Shelton:Signs of Autumn in the Air | View to the West
by Peter Shelton
Aug 27, 2007 | 476 views | 0 0 comments | 7 7 recommendations | email to a friend | print

Harbingers of the changing season: ripe berries, migrating bluebirds, the arrival of the first ski magazines, and, most emphatically, the coming of the 34th Telluride Film Festival.

This will be our – Ellen’s and my – 32nd TFF. We know that the weekend will, like all of its predecessors, result in cinematic sensory overload. We know we will feel as if we have been projected to some extraordinary place beyond the known world. (It is no accident that the hospitality tent down on the river is called Brigadoon.)

We also know that the Labor Day holiday often signals the end of summer in dramatic fashion. Nights will be cool. There will be a few early-turning aspens, maybe a hint of the high tundra’s fire orange. In 2004, I remember leaving the Sheridan Opera House after a movie and walking out to butterfly-sized snowflakes falling purposefully through a charcoal sky.

Next morning snowline was only a couple of hundred feet above town. It was so bright you couldn’t cross the street without shades on. I saw the raven-haired Chinese actress, Zhang Ziyi (House of Flying Daggers, in which she plays a blind warrior), standing alone in the middle of main street immobilized by the white brilliance.

In the high country last week, Ellen and I got another visceral shot of the season. Our timing was perfect to pick black currants. Some years the bears, or the birds, get them first. Some years the rain and the heat come at the wrong times and there are no berries. Some years we’re too early or too late.

This time, in silence and a sprinkling rain, we sat on rotting logs and slowly filled our bags. The smells were of earth and downed spruce, sweet, tangy juice on fingers and lips, plus something ancient and indescribably wild. Every so often I glanced over my shoulder half expecting to see a bear sitting working a patch nearby.

I first experienced this smell and taste combination during the winter of 1973 when Ellen and I had just met. She spooned a dark purple syrup from a mason jar onto her yogurt at lunch in the ski school room at Keystone. She had picked the berries that fall and boiled them down with a little sugar. She let me taste. And, well…ambrosia is a weak word to describe its effect.

We were both ski instructors, she the more experienced and higher up the teaching ladder. I was an apprentice. (One of the reasons I tried ski teaching was this word from the Middle Ages, this lovely concept of mentoring skills that could scarcely be acquired on one’s own.) We taught for seven more years, ending in Telluride in the late 1970s.

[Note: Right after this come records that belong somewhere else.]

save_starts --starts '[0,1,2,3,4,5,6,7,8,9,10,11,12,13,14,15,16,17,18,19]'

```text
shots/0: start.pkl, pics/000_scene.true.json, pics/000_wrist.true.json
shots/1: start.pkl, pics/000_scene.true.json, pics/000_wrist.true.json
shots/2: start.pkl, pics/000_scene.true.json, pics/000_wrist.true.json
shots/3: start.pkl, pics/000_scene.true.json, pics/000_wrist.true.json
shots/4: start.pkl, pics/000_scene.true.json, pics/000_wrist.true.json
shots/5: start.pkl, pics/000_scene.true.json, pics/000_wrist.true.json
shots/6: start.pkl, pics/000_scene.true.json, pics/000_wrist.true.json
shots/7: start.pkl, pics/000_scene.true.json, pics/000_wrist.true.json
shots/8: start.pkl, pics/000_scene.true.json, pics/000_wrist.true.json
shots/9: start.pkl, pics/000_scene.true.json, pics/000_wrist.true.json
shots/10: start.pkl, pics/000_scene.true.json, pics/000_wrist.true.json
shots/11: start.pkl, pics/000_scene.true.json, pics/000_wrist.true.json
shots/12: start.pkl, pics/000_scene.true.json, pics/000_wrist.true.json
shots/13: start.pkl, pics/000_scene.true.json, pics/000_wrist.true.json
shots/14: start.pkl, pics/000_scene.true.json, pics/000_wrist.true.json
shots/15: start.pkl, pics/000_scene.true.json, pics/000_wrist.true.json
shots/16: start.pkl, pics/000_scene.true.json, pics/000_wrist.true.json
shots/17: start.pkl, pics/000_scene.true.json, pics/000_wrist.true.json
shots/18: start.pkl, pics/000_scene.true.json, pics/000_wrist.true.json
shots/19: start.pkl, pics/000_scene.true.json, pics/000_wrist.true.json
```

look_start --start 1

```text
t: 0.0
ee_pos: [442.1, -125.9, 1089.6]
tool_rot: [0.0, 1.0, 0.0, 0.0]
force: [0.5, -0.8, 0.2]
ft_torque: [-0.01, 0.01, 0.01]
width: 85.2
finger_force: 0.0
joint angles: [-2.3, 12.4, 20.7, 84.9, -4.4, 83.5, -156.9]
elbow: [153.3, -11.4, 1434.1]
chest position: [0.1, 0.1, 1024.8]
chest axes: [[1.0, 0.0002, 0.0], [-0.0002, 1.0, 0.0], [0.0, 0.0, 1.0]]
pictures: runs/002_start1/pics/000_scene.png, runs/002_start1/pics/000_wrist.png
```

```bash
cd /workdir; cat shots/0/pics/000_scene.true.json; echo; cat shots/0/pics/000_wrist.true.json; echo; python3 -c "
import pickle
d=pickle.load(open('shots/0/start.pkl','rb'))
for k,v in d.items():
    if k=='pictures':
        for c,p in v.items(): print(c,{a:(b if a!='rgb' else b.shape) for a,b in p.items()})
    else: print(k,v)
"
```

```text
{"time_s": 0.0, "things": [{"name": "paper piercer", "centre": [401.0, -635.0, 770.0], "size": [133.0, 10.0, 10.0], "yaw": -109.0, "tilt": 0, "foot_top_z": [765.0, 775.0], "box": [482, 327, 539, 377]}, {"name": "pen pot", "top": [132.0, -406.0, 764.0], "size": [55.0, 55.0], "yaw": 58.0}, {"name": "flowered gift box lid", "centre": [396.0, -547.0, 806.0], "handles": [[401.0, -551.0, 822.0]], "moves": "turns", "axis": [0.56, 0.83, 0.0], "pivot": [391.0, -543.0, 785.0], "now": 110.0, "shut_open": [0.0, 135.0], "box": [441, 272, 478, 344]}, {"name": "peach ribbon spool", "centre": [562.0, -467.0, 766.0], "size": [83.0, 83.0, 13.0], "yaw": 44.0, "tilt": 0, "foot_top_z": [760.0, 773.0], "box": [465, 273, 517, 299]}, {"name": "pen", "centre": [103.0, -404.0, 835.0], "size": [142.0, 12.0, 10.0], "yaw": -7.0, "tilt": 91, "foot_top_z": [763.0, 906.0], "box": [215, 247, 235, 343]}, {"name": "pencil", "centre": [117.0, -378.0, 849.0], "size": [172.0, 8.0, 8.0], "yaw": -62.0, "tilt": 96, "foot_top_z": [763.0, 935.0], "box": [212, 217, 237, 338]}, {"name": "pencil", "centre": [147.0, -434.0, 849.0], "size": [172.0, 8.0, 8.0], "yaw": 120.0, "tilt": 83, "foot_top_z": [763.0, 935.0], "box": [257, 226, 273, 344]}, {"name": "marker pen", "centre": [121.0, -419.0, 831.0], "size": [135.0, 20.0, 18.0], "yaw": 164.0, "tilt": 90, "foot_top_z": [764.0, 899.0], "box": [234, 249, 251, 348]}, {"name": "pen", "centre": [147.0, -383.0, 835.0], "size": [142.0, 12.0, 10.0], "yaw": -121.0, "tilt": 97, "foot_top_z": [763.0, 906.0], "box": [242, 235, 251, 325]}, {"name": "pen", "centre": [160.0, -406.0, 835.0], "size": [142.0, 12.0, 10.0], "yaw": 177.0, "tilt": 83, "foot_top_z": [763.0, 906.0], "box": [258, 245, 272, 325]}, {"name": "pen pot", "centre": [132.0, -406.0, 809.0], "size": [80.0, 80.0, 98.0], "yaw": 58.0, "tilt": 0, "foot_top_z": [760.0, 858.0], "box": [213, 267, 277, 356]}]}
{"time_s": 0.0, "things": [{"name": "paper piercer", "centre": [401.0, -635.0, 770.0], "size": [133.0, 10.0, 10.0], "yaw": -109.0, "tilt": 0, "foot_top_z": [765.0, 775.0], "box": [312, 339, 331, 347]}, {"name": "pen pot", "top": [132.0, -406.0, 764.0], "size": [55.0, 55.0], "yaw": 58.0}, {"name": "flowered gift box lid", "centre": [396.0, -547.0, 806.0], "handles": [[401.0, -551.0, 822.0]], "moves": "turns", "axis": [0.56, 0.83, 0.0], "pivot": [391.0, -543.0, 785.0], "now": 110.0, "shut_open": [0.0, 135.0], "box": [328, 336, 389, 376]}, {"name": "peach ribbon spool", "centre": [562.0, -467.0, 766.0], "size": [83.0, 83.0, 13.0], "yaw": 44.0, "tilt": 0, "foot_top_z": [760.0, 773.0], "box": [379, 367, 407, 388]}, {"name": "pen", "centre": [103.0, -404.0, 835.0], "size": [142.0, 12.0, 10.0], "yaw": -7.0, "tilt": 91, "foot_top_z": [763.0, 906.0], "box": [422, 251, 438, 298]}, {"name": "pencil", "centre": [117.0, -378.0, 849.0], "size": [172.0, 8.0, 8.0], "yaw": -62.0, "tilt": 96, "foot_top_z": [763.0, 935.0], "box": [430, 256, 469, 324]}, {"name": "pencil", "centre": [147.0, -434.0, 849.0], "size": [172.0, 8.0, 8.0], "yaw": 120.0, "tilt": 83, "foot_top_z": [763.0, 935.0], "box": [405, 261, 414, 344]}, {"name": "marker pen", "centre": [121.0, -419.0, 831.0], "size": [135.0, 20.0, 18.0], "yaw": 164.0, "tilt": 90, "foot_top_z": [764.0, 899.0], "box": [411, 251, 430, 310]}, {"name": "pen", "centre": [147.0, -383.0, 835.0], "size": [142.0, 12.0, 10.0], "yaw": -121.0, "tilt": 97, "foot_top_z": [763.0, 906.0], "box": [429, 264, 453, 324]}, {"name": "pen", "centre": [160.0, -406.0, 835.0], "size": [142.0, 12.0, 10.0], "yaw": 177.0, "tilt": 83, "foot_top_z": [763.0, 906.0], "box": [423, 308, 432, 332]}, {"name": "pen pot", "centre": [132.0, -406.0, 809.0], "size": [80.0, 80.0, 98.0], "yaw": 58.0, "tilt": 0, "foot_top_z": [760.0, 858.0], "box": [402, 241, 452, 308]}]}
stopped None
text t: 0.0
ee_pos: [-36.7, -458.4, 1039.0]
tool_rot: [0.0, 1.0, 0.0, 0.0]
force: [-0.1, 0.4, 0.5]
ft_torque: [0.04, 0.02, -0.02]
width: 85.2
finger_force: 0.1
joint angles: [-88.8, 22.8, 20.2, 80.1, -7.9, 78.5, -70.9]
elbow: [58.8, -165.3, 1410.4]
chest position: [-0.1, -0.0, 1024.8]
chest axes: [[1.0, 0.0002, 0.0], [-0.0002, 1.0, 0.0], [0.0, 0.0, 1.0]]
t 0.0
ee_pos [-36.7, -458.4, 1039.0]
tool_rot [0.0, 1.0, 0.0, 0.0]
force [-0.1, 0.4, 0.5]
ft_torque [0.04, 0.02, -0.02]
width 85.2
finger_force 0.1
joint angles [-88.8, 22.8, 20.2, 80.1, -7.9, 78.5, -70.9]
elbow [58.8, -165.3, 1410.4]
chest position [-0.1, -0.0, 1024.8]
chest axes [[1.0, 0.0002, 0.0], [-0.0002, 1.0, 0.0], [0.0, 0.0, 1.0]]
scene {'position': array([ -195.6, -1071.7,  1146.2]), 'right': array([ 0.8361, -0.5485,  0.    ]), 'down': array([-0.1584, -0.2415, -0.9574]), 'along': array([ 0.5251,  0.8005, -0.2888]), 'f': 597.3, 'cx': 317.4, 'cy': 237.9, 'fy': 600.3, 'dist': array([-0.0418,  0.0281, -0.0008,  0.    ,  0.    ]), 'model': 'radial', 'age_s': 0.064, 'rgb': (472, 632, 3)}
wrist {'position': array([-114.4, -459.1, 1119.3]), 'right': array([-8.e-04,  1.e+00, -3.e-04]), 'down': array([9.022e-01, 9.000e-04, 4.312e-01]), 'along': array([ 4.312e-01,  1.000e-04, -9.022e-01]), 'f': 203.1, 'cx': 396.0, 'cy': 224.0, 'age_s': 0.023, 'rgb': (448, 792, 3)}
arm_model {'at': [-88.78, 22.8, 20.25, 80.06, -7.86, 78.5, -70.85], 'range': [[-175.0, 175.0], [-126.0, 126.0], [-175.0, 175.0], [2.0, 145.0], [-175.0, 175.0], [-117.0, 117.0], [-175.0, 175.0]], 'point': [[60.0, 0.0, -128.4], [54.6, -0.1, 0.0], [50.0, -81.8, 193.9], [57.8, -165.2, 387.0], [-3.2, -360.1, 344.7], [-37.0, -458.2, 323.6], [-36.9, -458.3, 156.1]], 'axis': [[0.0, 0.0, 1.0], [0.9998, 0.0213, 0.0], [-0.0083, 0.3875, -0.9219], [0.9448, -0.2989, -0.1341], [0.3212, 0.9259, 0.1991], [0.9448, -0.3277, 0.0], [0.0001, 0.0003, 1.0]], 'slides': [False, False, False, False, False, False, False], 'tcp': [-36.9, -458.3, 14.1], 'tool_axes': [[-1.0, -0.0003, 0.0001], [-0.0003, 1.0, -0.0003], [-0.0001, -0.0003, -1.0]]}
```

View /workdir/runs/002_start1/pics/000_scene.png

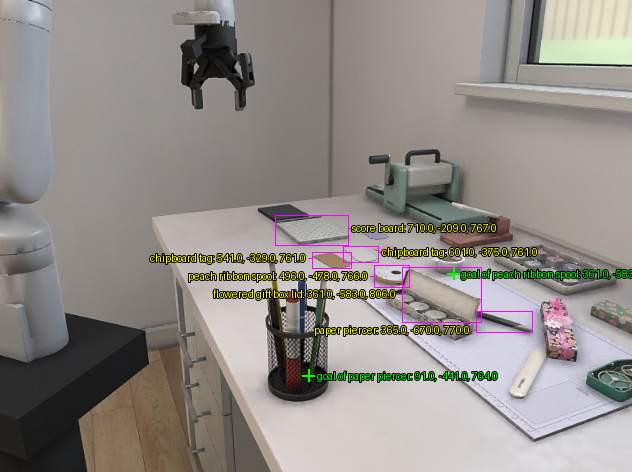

But the skiing bug never ends. And the publishers of the ski magazines know that the juices are flowing at vicarious flood stage right about now, with the end of the hot weather and the onset of skiing dreams. The first magazines are equipment issues: buy these sleek, peacock-tinted, outrageously expensive toys and you too will ascend with that person in your skiing dreams.

I know the hype, the limited, bro-speak evocations, the physiological hooks by heart – and still I read every issue cover to cover. It is part of the alchemy, the run-up to actually doing it. Like tuning and waxing skis. Like finding yourself slaloming down the empty asphalt on the bike. For me, it’s an admission, a harmless, happy admission, that this is why I’m here. Why a lot of us “elective mountaineers,” as Lito Tejada-Flores once described us, came here in the first place.

We stayed, in part, because of events like the Telluride Film Festival. This year marks a special passage for the TFF: it will be the first without founders Bill and Stella Pence. We miss them already – Bill’s preoccupied Cary Grant to Stella’s cool Kate Hepburn. Ellen and Stella were pregnant together in the tiny festival office during the summer of 1979, plotting the visits of Abel Gance and Klaus Kinski. And the bonds, if it’s possible, grew deeper from there.

But seasons change. The Pences knew after 33 years they were “toast” (their word). And now, under the direction of Gary Meyer and Julie Huntsinger (Tom Luddy remains from the original troika), the festival moves on. With anticipation, with a heady mix of promise and memory, with the scent perhaps of snow in the air.